Google has announced the end of most of its Privacy Sandbox technologies. These systems began to be developed six years ago with the intention of getting rid of cookies, but that initiative now almost completely disappears after suffering severe problems and delays. The decision affects developers, advertisers, media and Chrome users on both mobile phones and computers.
Living without cookies seemed possible. The dream was that the Chrome browser would end up having a system in which the data used to personalize the advertising that we see in the browser would reside on our devices. From there, these systems would have used algorithms to offer targeted advertising, and we would all win: advertisers could continue sending “personalized” advertising, but without specifically and individually tracking each user.

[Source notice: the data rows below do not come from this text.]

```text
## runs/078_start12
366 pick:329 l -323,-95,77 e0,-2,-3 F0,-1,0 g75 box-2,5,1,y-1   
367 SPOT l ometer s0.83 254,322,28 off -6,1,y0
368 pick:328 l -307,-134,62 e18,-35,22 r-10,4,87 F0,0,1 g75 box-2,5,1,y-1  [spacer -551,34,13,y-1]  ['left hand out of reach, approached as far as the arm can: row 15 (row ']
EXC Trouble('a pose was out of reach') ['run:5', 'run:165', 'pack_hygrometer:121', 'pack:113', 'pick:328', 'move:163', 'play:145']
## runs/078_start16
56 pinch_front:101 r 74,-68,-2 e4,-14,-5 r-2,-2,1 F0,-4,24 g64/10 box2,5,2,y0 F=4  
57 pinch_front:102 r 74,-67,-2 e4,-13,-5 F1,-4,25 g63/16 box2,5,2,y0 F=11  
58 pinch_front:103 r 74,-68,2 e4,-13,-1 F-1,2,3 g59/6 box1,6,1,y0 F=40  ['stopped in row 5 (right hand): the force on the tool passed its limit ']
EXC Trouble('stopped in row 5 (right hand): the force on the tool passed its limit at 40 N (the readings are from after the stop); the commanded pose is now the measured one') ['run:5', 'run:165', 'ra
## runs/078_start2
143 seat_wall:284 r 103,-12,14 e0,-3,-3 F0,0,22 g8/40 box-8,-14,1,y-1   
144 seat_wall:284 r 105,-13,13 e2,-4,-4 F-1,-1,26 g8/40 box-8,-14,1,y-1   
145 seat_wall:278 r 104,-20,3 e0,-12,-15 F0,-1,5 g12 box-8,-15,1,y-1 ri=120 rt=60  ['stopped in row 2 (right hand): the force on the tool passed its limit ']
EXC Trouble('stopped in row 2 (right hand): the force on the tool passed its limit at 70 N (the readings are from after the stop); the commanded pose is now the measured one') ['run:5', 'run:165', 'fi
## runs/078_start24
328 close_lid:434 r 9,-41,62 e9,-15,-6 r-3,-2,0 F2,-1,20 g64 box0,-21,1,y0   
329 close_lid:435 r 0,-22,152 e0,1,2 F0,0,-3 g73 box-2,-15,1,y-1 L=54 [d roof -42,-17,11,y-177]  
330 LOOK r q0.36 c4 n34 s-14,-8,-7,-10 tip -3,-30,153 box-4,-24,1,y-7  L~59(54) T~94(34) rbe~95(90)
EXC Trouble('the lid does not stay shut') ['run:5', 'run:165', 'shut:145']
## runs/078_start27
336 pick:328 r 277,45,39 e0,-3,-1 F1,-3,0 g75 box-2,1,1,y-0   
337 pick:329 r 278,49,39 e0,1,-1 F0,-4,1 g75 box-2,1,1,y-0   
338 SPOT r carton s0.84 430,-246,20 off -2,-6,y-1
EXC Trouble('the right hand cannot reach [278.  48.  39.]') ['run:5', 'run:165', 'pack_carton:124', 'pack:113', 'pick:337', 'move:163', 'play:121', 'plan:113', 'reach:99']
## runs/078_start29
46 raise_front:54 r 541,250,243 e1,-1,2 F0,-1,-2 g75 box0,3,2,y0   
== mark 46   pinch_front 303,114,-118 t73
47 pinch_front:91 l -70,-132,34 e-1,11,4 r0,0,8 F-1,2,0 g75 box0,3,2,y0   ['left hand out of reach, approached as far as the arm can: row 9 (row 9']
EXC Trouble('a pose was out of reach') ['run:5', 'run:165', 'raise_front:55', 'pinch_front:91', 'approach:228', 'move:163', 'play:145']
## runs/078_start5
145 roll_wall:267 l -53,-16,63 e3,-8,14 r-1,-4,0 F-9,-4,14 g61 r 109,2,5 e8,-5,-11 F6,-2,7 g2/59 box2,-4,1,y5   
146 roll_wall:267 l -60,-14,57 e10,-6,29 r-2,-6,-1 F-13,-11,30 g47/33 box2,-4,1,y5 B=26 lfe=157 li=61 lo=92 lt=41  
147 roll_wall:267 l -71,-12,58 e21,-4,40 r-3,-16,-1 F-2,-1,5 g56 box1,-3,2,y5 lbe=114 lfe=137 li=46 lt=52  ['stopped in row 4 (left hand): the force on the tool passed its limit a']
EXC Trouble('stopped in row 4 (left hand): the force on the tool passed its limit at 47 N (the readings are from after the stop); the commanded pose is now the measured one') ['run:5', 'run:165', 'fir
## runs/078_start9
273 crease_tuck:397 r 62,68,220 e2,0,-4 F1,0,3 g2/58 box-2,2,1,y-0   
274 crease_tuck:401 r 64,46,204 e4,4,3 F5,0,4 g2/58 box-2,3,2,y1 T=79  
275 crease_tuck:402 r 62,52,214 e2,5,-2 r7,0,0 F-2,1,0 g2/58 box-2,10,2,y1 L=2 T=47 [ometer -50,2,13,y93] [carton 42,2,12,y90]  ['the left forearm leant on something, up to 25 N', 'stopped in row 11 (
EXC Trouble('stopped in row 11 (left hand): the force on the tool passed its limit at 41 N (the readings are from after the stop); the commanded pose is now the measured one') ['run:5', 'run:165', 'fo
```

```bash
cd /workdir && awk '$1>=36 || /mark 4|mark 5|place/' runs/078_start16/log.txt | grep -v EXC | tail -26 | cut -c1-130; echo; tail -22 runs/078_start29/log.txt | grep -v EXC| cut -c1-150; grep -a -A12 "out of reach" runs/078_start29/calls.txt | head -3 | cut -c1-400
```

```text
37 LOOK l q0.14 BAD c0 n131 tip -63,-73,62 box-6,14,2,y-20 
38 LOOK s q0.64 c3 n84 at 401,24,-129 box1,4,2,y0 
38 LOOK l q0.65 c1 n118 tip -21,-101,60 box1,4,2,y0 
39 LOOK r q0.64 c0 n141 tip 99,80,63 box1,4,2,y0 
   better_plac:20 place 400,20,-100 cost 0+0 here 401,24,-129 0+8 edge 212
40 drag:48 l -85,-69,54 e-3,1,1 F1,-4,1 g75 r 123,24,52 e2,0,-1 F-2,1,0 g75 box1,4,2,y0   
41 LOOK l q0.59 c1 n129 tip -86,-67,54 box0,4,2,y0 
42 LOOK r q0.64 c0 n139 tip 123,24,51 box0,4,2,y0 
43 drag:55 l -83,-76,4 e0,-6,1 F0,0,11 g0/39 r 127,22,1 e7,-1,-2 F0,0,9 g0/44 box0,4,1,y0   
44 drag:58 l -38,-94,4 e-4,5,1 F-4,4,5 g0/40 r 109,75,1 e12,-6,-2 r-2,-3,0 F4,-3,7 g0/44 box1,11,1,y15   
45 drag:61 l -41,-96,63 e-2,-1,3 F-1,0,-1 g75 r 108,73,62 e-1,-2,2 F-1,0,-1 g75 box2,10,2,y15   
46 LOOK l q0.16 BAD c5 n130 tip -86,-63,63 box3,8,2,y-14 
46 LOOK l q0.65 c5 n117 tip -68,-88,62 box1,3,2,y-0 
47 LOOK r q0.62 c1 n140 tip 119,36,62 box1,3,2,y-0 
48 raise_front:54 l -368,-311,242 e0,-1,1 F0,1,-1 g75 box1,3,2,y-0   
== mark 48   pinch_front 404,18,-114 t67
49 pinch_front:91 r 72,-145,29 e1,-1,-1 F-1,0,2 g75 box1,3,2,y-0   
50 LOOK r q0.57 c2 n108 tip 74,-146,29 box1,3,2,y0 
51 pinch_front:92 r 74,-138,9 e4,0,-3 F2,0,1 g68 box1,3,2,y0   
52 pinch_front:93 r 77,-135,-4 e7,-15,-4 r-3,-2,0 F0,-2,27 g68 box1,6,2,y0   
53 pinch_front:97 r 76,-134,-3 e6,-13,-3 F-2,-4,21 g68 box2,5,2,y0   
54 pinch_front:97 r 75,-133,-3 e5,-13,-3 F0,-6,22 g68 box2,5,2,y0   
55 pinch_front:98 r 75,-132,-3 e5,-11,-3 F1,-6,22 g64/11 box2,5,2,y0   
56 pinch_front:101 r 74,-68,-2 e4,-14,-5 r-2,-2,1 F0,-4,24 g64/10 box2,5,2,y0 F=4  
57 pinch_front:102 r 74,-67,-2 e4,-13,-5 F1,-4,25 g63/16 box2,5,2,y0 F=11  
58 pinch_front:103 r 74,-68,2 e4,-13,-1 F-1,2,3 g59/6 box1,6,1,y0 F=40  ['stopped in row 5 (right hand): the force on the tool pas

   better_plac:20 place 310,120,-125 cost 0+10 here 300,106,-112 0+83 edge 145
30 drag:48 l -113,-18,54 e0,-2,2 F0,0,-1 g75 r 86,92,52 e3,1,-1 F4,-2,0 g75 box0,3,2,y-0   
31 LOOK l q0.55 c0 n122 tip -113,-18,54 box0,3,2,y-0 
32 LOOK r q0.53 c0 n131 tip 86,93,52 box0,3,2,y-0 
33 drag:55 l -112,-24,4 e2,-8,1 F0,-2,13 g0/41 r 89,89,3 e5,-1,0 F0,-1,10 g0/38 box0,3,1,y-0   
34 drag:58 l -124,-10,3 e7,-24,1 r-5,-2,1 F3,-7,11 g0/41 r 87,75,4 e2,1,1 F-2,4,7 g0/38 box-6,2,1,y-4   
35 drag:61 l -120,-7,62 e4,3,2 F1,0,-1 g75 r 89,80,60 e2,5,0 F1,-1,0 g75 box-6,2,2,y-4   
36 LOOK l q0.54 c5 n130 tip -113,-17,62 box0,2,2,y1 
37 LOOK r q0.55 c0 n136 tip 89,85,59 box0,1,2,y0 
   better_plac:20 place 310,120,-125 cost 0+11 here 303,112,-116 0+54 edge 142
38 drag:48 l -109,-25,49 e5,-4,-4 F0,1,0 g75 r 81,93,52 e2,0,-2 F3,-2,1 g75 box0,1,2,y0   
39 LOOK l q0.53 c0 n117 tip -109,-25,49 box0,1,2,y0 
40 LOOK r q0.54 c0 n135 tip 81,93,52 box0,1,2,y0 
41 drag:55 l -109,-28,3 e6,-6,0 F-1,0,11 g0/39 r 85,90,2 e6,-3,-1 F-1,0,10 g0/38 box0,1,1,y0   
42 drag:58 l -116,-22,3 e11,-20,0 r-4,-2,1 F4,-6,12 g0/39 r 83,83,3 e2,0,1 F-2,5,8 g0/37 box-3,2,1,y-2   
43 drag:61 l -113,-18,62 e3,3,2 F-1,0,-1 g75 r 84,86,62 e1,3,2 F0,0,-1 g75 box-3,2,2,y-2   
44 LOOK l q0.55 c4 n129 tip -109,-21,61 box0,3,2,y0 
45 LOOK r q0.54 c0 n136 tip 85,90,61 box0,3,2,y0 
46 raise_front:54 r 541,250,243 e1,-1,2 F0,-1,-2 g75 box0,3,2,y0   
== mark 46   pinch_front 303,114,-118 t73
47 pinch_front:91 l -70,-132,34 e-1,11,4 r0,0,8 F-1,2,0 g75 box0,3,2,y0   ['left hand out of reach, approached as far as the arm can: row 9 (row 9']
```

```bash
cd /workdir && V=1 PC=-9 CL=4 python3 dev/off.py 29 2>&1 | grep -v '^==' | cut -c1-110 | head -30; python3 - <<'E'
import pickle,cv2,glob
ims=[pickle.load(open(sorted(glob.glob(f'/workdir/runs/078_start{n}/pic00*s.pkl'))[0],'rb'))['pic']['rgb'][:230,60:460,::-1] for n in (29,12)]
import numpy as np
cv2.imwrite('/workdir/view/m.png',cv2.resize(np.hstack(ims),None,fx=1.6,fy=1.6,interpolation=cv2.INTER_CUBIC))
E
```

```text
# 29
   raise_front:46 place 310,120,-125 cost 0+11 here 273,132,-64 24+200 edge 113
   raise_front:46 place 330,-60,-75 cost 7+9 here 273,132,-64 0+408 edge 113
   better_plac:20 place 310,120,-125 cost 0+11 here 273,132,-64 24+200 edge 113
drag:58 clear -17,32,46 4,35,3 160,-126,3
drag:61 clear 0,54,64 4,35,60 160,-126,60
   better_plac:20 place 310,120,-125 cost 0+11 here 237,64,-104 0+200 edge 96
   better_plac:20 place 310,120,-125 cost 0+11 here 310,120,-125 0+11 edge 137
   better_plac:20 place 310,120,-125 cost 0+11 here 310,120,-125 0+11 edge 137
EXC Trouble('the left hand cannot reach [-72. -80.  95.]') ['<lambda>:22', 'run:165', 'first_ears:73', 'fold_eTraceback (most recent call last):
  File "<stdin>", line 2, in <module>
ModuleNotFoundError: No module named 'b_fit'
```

Many systems disappear. On the official blog of this technology, its head, Anthony Chavez, explained that he will withdraw the vast majority of technologies that he had developed for this purpose. According to this manager, the abandonment of these systems is due to their “low adoption rate.” It will keep some of the technologies: CHIPS (“partitioned” cookies), FedCM (to provide a federated identity) and Private State Tokens (anti-fraud) will remain active.
We want a universal standard. In addition to the low adoption rate, Google added that the ecosystem of advertisers, developers and media requested advertising and performance measurement solutions capable of operating broadly. This is exactly what many sectors were protesting about, accusing Google of favoring Chrome and its advertising platform with this type of system. Google precisely adds in its announcement that they will work on an interoperable standard that meets the requirements requested by the W3C organization.
Plummeting income. The tools that Google was testing with Privacy Sandbox were failing in key aspects. Above all, in the decrease in income: those who tested these systems detected a 30% drop in income, and also latency problems that increased it by 200%. Their technical complexity and lack of trust were other factors: the systems simply did not fulfill their purpose.
A setback for the industry and users. Google’s initial announcement almost six years ago was promising: they wanted to eliminate cookies from Chrome. Their first attempt, FLoC technology, soon came under fire from all quarters, calling it “a terrible idea.” Then came other attempts and proposals such as Topics, but the theoretical end of cookies in Chrome kept getting delayed.
Many wasted resources. As they point out in PPC.Land, this surrender by Google means that the work of companies, developers and media has come to nothing. Those who tried to adapt to these technologies and prepare for that hypothetical future without cookies now find that all those efforts were in vain.
Cookies will continue with us. So Google (and its billions of users) are back to square one. Cookies have proven to be overly important to the internet economy, but their impact on privacy and user experience—including cookie notices—remains dire.
W3C open standards as an alternative. The W3C consortium is working on solutions through its Private Advertising Technology Working Group (PAT WG). One of the systems developed is called Privacy-Preserving Attribution: Level 1, which measures advertising conversions avoiding user re-identification. Now it remains to be seen if it can become an interoperable standard adopted by browsers.